In Defense of Childlike Faith

“You cannot serve God and mammon. Therefore I say to you, do not worry about your life…” Matthew 6:24-25

Some years back I vacationed in San Antonio with the pre-teen children of friends. We had a good time. We spent one day at Seaworld. Another at Fiesta Texas. We floated on inner tubes on the Guadalupe River. (See L.O.G. dated March 2002) We watched the bats fly from the old train tunnel east of Fredericksburg. I can’t say we did anything overtly spiritual, but the Lord sure did speak a lot of things into my spirit during that trip.

One thing I noticed was the kids’ relationship to money. To begin with, they didn’t carry any. Oh, maybe five or ten dollars each to buy trinkets. We grownups held the cash, which we doled out as the need arose. “Here, go get something to eat. Yes, you can buy that, ride that, watch that. Here’s the money.” For the kids, it was all about having fun and the money that made the fun happen was inconsequential to them.

The Lord spoke to me in that. These kids had a godly attitude toward cash. They didn’t try to hoard it. They didn’t depend on it to make them feel safe. We, the adults, were who made them feel safe. The money was just sort of there, in the background, fueling the old vacation machine.

Like many of you, I was reared on post-Depression values when it comes to finances. That means something different to each of us. To me it means I would feel most comfortable with my debt at zero, three month’s salary in a savings account, and a positive cash-flow (preferably a big one!). I have spent many years worrying about how I might reach these most elusive financial goals. I haven’t yet.

A few years after that San Antonio trip I was alone in a hotel room in Chicago. I remember clearly it was late afternoon and I was complaining to the Lord that I had always had to take care of myself. That I had never had anyone to take care of me financially. I did not have a husband to relieve me of the burden of worrying about money, to strategize, to plan, to tell me what I could and could not spend. It was in that moment, in the stillness of that summer afternoon in the AmeriSuites, that the Holy Spirit spoke. “I’ll take care of you.” It was no audible voice, but it was so clear in my spirit that I had, and to this day have, absolutely no doubt I heard the voice of God. As the prophet Isaiah spoke, my Maker is my Husband.

I resolved from that day forward never to worry about money again.

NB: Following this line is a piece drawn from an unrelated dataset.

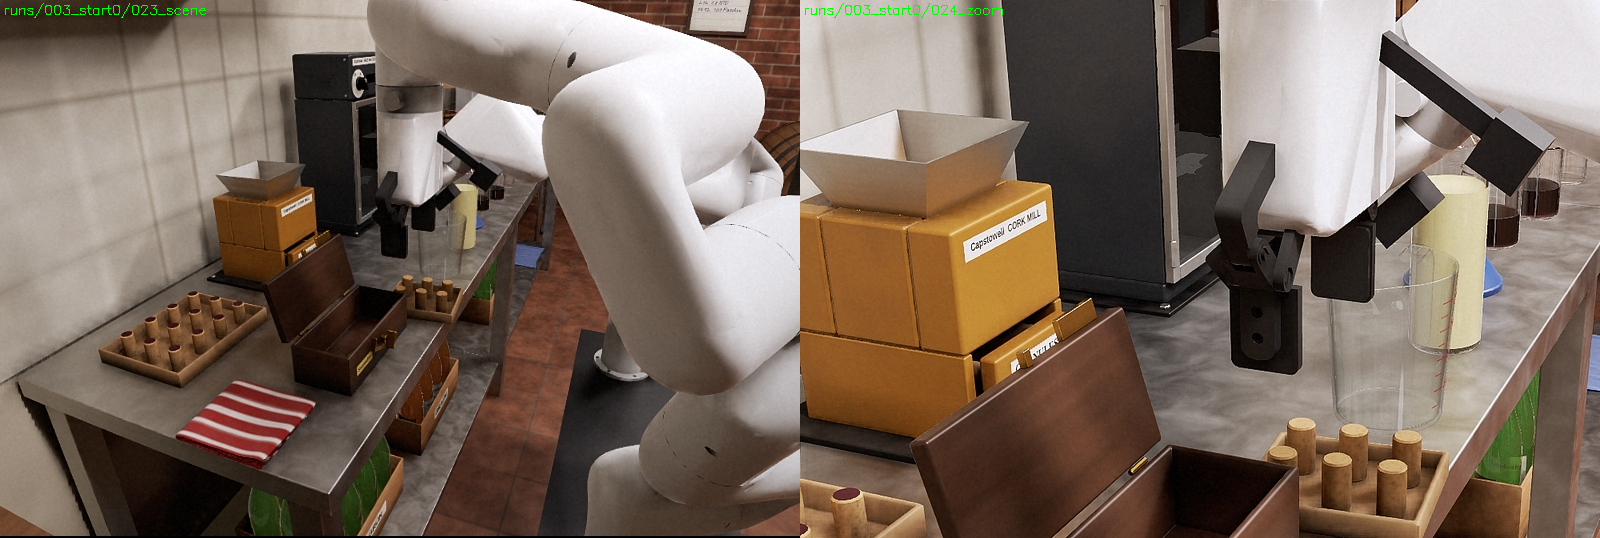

I wish that I could tell you in the years since that afternoon my three-step financial comfort zone has become a reality. Wouldn’t that be a nice testimony? I have neither zero debt nor three months salary saved. But what I have gained in these years is an attitude toward finances that much more closely resembles a child’s than it does my parents’ or grandparents’. 

If we’re admonished to approach the Kingdom and its ways as children, and if faith is action, then maybe I’m on to something. Maybe this attitude is the beginning of not only my financial wholeness, but of me becoming a wellspring for others. Time will tell. I’m on vacation from my worries for a long time now. I’m not eager to return to them.